We could further learn, as the Davis family did, that the key to proper 'disturbance' with cattle is to control the timing, intensity, and frequency of their impact on the land. Too often, western ranchers employ the "Columbus school" of grazing management: turn the cows out in May and go discover them in October. Left alone, cattle will choose to 'hang out' along streams and creeks, causing them to degrade due to excessive trampling and overgrazing. This continuous or unmanaged grazing is not a positive ecological disturbance.

By contrast, the CS, and other progressive ranches, bunch their cattle together and keep them on the move, rotating the animals frequently through numerous pastures. Ideally, under this system no single piece of ground gets grazed by cattle more than once a year, thus ensuring plenty of time for the plants to recover – which is the way nature meant for grass to be grazed. The keys are control of the cattle, which can be done with fencing or a herder, and timing, in which the herd moves are carefully planned and monitored.

In fact, as many ranchers have learned, overgrazing is much more a function of timing than numbers of cattle.

Conservationists could also learn, as I did, that much of the damage we see today on the land is historical – a legacy of the 'Boom Years' of cattle grazing in the West. Between 1880 and 1920 millions of hungry animals roamed uncontrolled across the range and the overgrazing they caused was so extensive, and so alarming, that by 1910 the US government was already setting up programs to slow and heal the damage. Today, cattle numbers are down, way down, from historic highs – a fact not commonly voiced in the heat of the cattle debate.

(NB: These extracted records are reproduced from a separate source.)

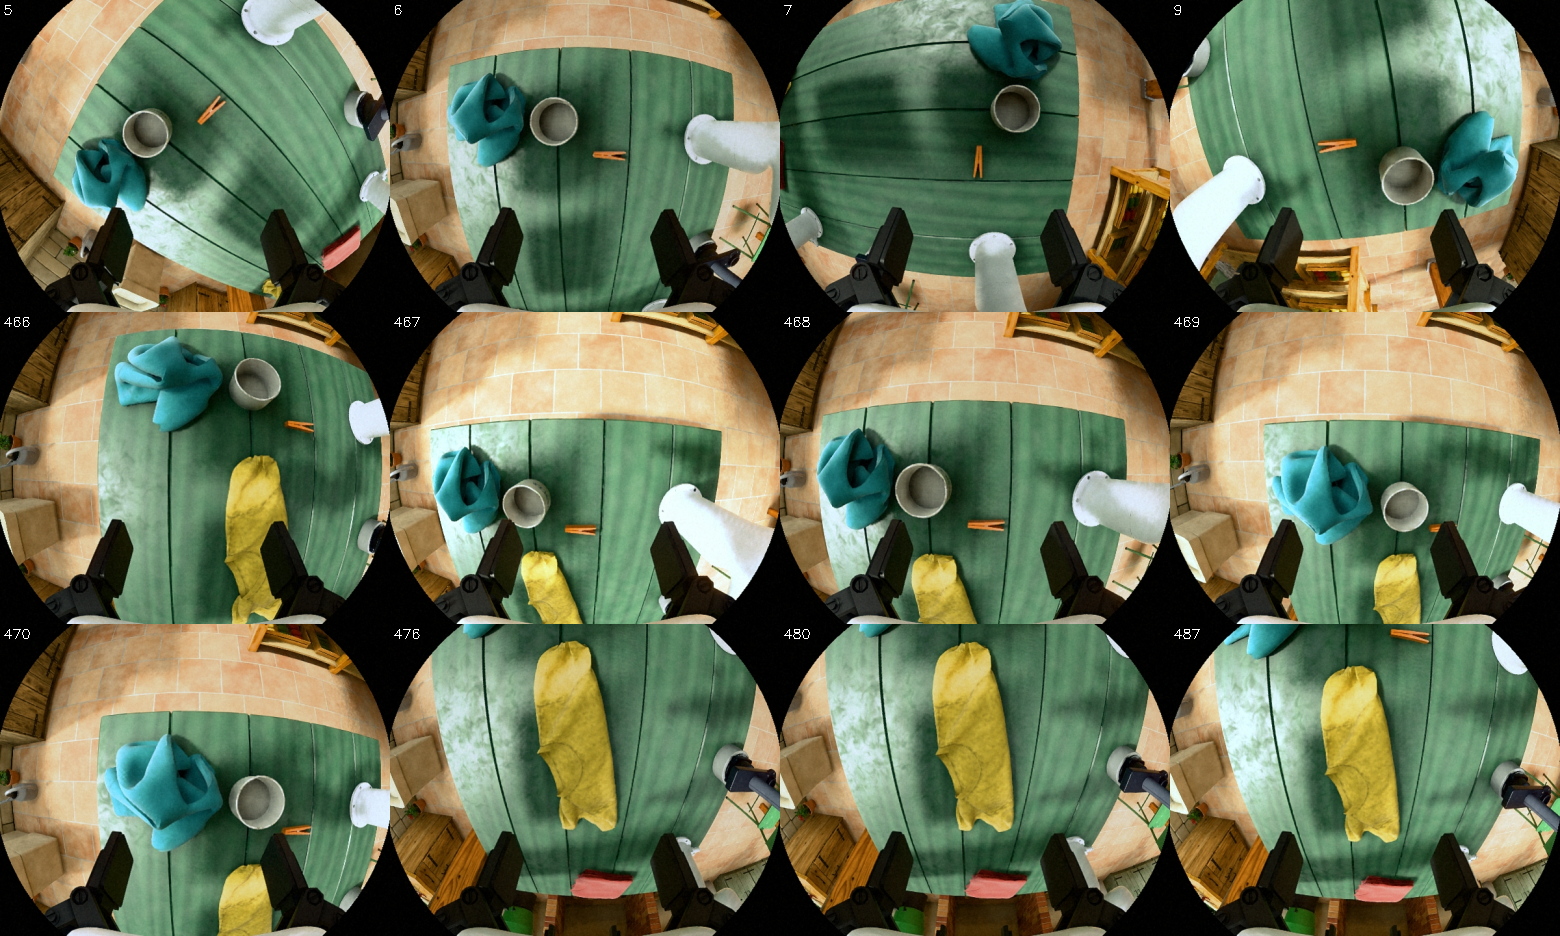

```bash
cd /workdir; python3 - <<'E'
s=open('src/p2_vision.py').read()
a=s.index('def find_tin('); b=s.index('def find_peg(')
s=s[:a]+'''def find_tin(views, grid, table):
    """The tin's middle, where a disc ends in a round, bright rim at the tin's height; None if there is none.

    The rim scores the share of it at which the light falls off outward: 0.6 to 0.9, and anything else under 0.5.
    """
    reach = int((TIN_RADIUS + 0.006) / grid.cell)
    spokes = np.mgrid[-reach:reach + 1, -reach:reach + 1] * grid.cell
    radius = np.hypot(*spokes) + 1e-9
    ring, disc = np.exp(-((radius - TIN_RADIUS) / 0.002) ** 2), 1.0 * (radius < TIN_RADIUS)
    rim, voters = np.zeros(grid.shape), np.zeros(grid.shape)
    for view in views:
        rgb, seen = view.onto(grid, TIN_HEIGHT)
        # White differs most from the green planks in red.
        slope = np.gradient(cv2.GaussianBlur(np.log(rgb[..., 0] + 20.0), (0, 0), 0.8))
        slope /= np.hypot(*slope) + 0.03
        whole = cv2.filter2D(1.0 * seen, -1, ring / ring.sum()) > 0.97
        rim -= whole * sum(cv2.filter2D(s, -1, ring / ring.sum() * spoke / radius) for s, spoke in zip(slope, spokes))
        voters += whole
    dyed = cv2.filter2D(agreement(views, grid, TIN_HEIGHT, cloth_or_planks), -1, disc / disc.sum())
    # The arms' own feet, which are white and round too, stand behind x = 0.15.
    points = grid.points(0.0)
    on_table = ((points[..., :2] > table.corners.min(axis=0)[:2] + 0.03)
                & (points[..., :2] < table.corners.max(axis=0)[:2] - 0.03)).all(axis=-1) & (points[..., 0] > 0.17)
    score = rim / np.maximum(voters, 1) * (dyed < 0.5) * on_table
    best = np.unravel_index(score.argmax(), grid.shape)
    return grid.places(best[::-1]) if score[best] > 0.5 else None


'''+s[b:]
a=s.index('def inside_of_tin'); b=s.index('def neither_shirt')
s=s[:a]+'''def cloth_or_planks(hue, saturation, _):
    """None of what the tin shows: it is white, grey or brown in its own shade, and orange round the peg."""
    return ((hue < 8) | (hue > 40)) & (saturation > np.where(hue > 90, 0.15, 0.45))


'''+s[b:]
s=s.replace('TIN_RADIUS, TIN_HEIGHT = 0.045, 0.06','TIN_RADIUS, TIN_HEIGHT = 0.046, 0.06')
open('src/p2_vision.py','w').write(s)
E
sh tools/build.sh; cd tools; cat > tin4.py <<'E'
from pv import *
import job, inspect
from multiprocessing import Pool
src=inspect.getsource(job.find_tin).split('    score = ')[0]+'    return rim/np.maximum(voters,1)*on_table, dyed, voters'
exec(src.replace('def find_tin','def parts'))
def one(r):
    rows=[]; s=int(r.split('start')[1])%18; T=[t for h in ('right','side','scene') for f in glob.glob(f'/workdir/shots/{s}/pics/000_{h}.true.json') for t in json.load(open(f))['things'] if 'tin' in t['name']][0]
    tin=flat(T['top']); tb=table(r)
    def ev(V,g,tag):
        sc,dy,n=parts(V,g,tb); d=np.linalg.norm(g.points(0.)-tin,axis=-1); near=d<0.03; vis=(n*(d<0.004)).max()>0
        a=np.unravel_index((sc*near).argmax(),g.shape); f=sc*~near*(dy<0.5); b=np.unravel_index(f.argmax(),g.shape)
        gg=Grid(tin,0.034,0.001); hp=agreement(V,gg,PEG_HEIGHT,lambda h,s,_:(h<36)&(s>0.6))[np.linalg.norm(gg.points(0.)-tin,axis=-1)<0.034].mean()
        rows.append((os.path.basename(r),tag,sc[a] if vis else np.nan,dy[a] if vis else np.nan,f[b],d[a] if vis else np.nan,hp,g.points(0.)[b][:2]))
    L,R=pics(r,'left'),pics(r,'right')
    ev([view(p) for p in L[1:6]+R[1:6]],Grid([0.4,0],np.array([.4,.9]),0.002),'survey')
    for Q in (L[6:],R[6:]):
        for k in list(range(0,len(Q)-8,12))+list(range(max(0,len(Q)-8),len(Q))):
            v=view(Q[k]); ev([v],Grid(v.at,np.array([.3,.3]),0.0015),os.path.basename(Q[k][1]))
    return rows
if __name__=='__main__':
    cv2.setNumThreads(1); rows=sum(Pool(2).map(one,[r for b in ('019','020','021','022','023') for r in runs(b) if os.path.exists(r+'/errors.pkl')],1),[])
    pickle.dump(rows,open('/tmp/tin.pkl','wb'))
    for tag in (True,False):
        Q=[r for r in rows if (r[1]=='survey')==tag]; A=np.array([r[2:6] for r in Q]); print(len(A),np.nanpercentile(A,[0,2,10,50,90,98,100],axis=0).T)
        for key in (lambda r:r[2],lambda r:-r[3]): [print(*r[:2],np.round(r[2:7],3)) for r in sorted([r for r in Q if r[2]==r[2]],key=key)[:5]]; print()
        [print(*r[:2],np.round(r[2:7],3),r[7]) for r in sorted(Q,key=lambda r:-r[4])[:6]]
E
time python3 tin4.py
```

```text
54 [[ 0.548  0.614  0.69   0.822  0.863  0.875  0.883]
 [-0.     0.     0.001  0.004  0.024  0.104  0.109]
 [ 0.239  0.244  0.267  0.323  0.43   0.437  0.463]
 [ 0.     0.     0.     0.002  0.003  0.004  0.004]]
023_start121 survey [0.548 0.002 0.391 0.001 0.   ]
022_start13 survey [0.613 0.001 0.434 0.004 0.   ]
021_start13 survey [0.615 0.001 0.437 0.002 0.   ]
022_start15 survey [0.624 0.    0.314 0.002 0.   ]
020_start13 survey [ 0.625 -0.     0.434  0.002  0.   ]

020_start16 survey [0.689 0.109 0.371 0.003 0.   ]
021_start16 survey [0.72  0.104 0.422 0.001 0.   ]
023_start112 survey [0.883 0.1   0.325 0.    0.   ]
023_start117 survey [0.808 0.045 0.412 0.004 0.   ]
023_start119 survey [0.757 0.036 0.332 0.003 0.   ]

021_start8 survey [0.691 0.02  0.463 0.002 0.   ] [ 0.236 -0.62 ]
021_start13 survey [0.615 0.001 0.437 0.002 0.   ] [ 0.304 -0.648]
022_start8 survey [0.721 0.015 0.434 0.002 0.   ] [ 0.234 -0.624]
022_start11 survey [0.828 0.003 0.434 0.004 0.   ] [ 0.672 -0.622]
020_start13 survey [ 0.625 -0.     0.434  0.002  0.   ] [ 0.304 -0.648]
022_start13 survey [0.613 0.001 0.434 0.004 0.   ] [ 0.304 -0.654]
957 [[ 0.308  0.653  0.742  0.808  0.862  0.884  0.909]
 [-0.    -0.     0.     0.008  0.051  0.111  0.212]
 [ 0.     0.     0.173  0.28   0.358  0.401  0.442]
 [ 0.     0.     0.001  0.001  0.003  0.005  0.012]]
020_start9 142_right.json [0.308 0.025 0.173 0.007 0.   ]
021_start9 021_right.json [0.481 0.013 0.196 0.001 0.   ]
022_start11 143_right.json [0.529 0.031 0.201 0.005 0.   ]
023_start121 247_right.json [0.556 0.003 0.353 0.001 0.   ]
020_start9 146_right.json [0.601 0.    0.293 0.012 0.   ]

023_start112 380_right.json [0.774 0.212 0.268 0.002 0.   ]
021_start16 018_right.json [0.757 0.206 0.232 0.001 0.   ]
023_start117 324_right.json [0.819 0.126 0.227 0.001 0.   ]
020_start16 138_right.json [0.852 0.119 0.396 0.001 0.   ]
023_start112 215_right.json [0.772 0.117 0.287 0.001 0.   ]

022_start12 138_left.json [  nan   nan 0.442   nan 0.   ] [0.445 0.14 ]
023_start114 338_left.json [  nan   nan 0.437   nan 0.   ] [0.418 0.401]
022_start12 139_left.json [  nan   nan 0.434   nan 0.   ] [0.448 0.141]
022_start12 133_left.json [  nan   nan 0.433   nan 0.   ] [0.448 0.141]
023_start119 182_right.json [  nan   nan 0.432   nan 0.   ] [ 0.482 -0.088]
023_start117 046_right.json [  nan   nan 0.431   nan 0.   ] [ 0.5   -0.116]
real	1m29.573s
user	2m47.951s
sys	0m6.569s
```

The Davis family had done what was necessary to maintain their ethic and stay in business. New knowledge allowed them to adjust their operation to evolving values, technologies, and ideas. Rather than fight change, they had switched.

As the embers of the campfire burned softly into the night, I wondered if the conservation movement could do the same?

Land Health

My friend Dan Dagget likes to tell a story about a professor of environmental studies he knows who took a group of students for a walk in the woods near Flagstaff, Arizona. Stopping in a meadow, the professor pointed at the ground and asked, not-so-rhetorically, "Can anyone tell me if this land is healthy or not?" After a few moments of awkward silence, one student finally spoke up. "Tell us first if it's grazed by cows or not," he demanded.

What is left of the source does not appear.